Observe attentivement « ta » femme, contemple le fardeau qu'elle assume psychiquement, pour le pire et le meilleur, loin du contrat marital socialement établi, mais si rarement scellé dans l'inconscient. Demande-toi si cette inquiétante étrangeté que tu vois en elle, et qui t’effraie tant, n'est pas la projection de ta propre Ombre. Demande-toi si cela n'a pas, de tout temps, habité tes propres profondeurs.
Aux prémices de la relation, l'Ego se repaît d'absolus. On manie des mots comme « jamais » pour mimer la profondeur, mais on s'en sert rarement pour formuler cette vérité clinique : « Ce que je rejette aujourd’hui chez ma femme n'a jamais cessé de m'appartenir. » Les belles paroles agissent comme des défenses mensongères face à un avenir insaisissable. Il est douloureux de nommer et d'intégrer les matériaux refoulés qui nous constituent. Si, avant d'offrir des promesses grandiloquentes, nous n'analysons pas les projections que nous portons dans l'instant présent, alors promettre, c’est se compromettre.
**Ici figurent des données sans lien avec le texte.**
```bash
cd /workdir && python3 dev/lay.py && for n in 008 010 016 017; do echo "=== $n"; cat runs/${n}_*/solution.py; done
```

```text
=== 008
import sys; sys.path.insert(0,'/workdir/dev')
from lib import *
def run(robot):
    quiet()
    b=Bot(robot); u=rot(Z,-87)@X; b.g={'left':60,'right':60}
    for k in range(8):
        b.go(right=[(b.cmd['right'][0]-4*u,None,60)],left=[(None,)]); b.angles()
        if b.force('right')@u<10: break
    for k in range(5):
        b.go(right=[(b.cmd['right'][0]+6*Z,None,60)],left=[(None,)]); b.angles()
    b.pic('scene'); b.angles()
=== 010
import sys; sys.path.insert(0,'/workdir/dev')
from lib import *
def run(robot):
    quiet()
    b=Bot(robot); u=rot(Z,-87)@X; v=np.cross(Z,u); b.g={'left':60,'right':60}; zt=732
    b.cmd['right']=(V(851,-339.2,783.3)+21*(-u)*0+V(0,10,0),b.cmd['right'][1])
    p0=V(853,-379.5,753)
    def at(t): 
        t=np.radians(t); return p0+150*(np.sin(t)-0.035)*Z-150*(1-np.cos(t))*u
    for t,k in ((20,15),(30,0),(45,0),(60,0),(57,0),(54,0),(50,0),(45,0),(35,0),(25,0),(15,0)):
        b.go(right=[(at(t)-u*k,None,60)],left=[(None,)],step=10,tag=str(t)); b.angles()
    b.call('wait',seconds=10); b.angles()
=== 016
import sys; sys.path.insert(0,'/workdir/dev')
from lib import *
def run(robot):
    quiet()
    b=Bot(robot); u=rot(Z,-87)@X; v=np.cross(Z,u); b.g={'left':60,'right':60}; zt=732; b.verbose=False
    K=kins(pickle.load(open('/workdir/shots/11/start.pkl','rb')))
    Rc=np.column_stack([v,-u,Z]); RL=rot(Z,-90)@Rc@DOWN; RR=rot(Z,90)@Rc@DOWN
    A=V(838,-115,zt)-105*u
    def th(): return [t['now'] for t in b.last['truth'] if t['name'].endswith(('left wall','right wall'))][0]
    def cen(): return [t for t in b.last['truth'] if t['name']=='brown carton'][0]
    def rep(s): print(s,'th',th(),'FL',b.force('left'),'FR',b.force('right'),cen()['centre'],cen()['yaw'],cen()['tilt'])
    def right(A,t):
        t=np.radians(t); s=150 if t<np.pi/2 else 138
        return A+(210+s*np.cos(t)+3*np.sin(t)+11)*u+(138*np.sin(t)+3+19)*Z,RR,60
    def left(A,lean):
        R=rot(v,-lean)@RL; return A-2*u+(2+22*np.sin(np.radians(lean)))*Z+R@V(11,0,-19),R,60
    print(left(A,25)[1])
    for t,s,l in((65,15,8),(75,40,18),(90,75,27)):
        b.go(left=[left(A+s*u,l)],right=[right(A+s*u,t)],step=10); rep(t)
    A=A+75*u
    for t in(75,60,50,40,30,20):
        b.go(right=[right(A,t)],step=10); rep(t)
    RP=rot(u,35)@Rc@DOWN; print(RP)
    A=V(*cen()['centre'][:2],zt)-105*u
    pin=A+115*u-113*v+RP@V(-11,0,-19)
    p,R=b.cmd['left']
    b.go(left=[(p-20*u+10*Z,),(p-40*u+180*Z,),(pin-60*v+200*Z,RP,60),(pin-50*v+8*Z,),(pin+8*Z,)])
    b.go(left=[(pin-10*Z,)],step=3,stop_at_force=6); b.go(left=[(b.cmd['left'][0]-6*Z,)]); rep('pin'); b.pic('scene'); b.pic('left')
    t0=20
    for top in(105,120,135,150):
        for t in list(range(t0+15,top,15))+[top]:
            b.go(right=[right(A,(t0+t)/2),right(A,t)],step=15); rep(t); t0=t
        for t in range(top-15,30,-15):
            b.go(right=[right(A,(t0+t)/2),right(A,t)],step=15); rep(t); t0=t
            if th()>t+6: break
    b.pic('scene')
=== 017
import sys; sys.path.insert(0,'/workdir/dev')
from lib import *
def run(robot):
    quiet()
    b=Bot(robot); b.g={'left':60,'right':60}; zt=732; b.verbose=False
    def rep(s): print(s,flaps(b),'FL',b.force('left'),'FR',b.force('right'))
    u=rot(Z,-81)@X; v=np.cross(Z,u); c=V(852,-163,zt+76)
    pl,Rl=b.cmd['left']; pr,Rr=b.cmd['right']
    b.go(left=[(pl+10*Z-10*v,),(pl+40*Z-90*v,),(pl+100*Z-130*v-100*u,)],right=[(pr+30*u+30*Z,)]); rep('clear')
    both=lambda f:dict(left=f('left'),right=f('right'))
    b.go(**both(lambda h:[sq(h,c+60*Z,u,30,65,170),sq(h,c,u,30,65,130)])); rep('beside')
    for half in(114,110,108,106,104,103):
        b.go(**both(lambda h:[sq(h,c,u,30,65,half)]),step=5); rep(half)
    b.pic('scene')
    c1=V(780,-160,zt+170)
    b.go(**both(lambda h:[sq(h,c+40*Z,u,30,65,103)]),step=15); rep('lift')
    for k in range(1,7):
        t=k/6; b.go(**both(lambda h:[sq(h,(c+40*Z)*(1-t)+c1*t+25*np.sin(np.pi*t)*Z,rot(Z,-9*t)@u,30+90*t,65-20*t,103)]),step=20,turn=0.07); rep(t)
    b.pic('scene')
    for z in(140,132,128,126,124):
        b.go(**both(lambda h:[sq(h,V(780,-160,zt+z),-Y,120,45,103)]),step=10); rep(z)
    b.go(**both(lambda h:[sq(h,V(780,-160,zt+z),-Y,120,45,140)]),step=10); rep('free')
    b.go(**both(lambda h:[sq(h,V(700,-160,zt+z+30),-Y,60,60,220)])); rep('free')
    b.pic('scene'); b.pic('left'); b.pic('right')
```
En définitive, si tu regardes « ta » femme et que tu refuses de reconnaître en toi la source de ce que tu lui reproches ; si tu n'assumes rien du fardeau psychique que tu l'obliges à porter, alors elle n’a jamais été la « tienne ». Tu pourras toujours clamer ton erreur, ajuster ton masque et poursuivre ton errance sur le chemin narcissique que tu t'es tracé, mais la vérité est là… tu t’étais simplement trompé de miroir.